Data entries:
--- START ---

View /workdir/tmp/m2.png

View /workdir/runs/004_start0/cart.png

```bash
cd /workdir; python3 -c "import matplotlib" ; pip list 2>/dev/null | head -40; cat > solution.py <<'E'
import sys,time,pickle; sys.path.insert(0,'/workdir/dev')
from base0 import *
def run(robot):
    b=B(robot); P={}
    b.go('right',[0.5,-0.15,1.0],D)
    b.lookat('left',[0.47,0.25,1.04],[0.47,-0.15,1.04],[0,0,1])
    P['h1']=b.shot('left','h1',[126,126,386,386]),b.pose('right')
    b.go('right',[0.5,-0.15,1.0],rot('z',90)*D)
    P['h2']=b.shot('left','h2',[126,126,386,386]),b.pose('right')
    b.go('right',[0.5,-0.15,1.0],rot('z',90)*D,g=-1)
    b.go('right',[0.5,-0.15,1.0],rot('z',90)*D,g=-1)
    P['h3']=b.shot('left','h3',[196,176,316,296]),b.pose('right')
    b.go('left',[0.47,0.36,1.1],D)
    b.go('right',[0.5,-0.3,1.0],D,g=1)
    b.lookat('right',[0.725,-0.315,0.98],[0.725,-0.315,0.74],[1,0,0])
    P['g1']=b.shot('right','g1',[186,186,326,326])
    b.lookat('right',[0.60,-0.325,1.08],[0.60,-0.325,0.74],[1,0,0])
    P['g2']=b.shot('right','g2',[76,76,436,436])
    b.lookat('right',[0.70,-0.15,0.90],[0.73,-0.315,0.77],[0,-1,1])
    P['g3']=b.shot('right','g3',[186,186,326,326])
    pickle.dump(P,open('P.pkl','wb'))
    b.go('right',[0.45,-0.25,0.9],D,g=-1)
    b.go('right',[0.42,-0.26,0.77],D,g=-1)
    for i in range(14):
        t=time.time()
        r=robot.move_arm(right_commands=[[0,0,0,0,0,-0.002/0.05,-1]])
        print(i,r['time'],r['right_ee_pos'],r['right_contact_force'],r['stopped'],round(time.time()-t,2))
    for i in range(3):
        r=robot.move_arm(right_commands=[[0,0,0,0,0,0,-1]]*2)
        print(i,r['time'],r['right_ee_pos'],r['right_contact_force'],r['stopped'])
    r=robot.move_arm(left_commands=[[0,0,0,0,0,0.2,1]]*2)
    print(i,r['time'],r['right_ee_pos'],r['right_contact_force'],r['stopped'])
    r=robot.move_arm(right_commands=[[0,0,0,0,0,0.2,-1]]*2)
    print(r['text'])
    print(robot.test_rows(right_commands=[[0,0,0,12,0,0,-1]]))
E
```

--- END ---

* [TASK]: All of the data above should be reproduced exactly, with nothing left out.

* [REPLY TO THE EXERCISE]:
View /workdir/tmp/m2.png

View /workdir/runs/004_start0/cart.png

```bash
cd /workdir; python3 -c "import matplotlib" ; pip list 2>/dev/null | head -40; cat > solution.py <<'E'
import sys,time,pickle; sys.path.insert(0,'/workdir/dev')
from base0 import *
def run(robot):
    b=B(robot); P={}
    b.go('right',[0.5,-0.15,1.0],D)
    b.lookat('left',[0.47,0.25,1.04],[0.47,-0.15,1.04],[0,0,1])
    P['h1']=b.shot('left','h1',[126,126,386,386]),b.pose('right')
    b.go('right',[0.5,-0.15,1.0],rot('z',90)*D)
    P['h2']=b.shot('left','h2',[126,126,386,386]),b.pose('right')
    b.go('right',[0.5,-0.15,1.0],rot('z',90)*D,g=-1)
    b.go('right',[0.5,-0.15,1.0],rot('z',90)*D,g=-1)
    P['h3']=b.shot('left','h3',[196,176,316,296]),b.pose('right')
    b.go('left',[0.47,0.36,1.1],D)
    b.go('right',[0.5,-0.3,1.0],D,g=1)
    b.lookat('right',[0.725,-0.315,0.98],[0.725,-0.315,0.74],[1,0,0])
    P['g1']=b.shot('right','g1',[186,186,326,326])
    b.lookat('right',[0.60,-0.325,1.08],[0.60,-0.325,0.74],[1,0,0])
    P['g2']=b.shot('right','g2',[76,76,436,436])
    b.lookat('right',[0.70,-0.15,0.90],[0.73,-0.315,0.77],[0,-1,1])
    P['g3']=b.shot('right','g3',[186,186,326,326])
    pickle.dump(P,open('P.pkl','wb'))
    b.go('right',[0.45,-0.25,0.9],D,g=-1)
    b.go('right',[0.42,-0.26,0.77],D,g=-1)
    for i in range(14):
        t=time.time()
        r=robot.move_arm(right_commands=[[0,0,0,0,0,-0.002/0.05,-1]])
        print(i,r['time'],r['right_ee_pos'],r['right_contact_force'],r['stopped'],round(time.time()-t,2))
    for i in range(3):
        r=robot.move_arm(right_commands=[[0,0,0,0,0,0,-1]]*2)
        print(i,r['time'],r['right_ee_pos'],r['right_contact_force'],r['stopped'])
    r=robot.move_arm(left_commands=[[0,0,0,0,0,0.2,1]]*2)
    print(i,r['time'],r['right_ee_pos'],r['right_contact_force'],r['stopped'])
    r=robot.move_arm(right_commands=[[0,0,0,0,0,0.2,-1]]*2)
    print(r['text'])
    print(robot.test_rows(right_commands=[[0,0,0,12,0,0,-1]]))
E
```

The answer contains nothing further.